Don’t Get Fooled By Organizational Network Analysis: Data Collection Matters!

In the beginning of 2017, Deloitte published the global human capital trends for that year. They found out that 71% of companies saw people analytics as a high priority in their organizations and that organizational network analysis would see an explosive growth.

Now, we are in the beginning of 2018. Time to reflect on this explosive growth of Organizational Network Analysis. Why? Because with such a growth, the providers of Organizational Network Analysis – like us at Innovisor – have a responsibility. The responsibility is to minimize noise and to maximize the value for companies.

What is the noise around Organizational Network Analysis?

Through my conversations with those who are interested in Organizational Network Analysis, I have observed that there is a good understanding of what Organizational Network Analysis is. Obviously, publications from Bersin by Deloitte and the lively discussions in the global People/HR Analytics communities have helped greatly with this awareness.

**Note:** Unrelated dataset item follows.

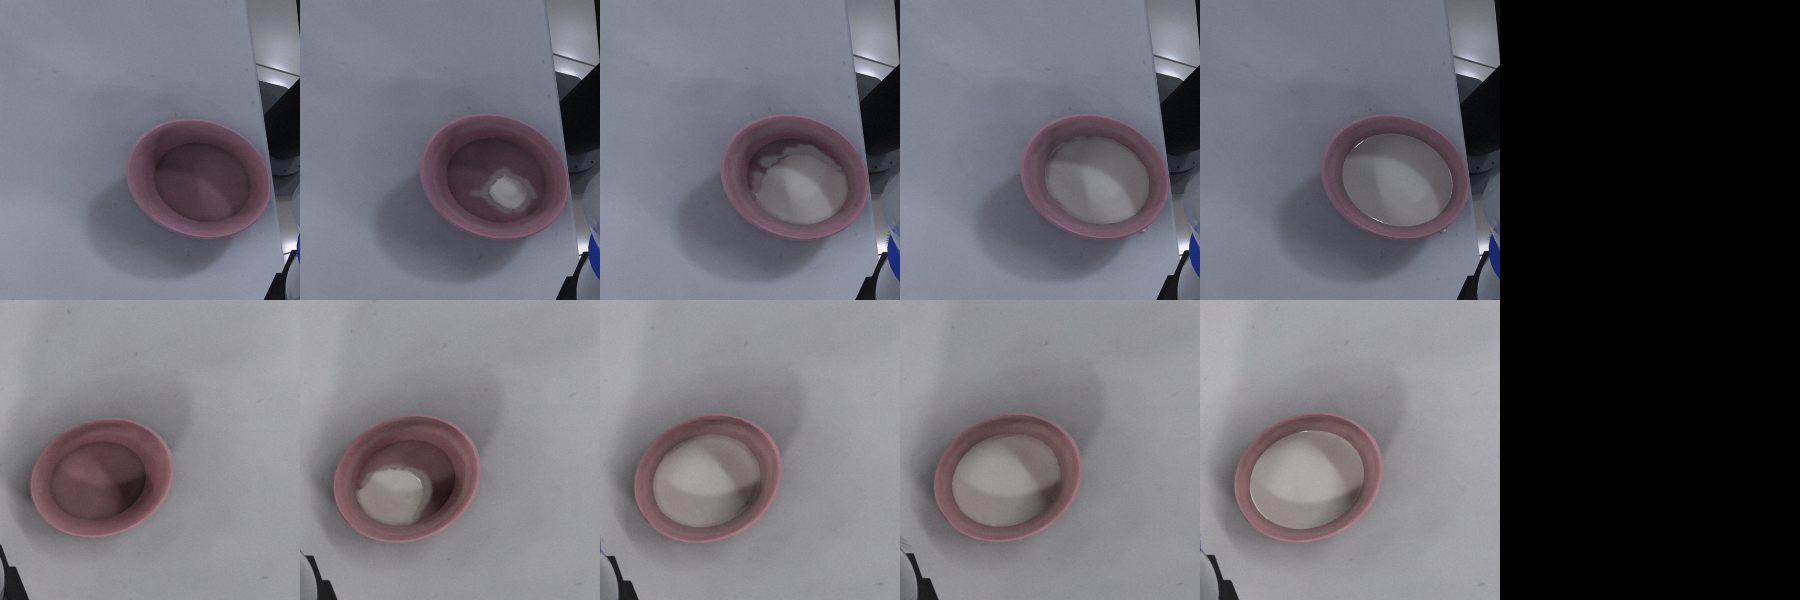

It is the approach that contains most noise. It is for many people not clear what data are collected for the generation of the unique insights and the recommendations on specific actions. And it matters what and how you collect data.

Data Collection: Active or Passive Data Collection

The data foundation for an Organizational Network Analysis is either based on data that are collected passively or actively.

Passive data collection occurs by monitoring behavior through sophisticated technologies of for example email traffic. Active data collection occurs by asking people to answer via a survey.

The market of Organizational Network Analysis has increasingly moved to passive data collection. The simple reason for this is that the active data collection has been faced by a decreasing number of people who opted-in. At the same time, the advances in sophisticated technologies, has made it easier to collect data. Now you don’t need to ask people to share their input; you can track their behavior and relationships automatically.

The opt-in issue can however easily be fixed. It is not because people don’t want to share their input. It’s because companies are not transparent enough to tell their employees, why they want people to respond. At Innovisor, we do not have an opt-in issue due to the emphasis on communications.

What is the problem with the growing move to passive data collection?

I believe it is the wrong path to generate unique insights and actionable recommendations based on passive data. The validity of data through passive data collection is troublesome when comparing it with active data collection.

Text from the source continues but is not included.